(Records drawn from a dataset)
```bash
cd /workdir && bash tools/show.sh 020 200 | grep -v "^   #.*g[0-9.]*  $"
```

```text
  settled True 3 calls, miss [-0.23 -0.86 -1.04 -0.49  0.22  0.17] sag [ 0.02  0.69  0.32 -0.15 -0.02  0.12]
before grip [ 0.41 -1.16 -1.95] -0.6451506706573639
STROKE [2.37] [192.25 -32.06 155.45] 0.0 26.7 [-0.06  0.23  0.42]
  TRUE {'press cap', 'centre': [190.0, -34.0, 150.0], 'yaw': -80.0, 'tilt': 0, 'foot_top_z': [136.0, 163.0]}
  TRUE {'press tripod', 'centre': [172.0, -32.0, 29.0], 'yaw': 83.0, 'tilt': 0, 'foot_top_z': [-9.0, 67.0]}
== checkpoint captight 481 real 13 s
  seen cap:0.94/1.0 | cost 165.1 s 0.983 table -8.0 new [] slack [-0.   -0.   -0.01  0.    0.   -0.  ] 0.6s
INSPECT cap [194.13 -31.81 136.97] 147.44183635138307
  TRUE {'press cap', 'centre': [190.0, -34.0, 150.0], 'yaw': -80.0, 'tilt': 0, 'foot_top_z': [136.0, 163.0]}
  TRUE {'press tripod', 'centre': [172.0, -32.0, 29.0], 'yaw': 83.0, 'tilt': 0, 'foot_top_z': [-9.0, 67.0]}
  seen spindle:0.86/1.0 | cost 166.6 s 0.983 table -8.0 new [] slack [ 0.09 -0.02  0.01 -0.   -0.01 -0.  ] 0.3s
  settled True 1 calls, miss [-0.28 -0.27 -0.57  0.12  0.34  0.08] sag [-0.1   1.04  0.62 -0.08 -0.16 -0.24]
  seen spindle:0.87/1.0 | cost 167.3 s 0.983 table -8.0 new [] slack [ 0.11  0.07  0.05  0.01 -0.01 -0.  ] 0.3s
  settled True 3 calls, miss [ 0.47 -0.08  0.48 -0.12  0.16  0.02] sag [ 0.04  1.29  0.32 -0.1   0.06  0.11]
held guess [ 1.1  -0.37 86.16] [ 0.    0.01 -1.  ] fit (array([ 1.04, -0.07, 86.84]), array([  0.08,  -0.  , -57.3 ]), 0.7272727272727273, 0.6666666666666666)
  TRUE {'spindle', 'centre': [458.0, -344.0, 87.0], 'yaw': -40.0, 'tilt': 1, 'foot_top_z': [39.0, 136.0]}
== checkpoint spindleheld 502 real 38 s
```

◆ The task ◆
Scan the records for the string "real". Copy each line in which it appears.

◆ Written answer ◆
== checkpoint captight 481 real 13 s
== checkpoint spindleheld 502 real 38 s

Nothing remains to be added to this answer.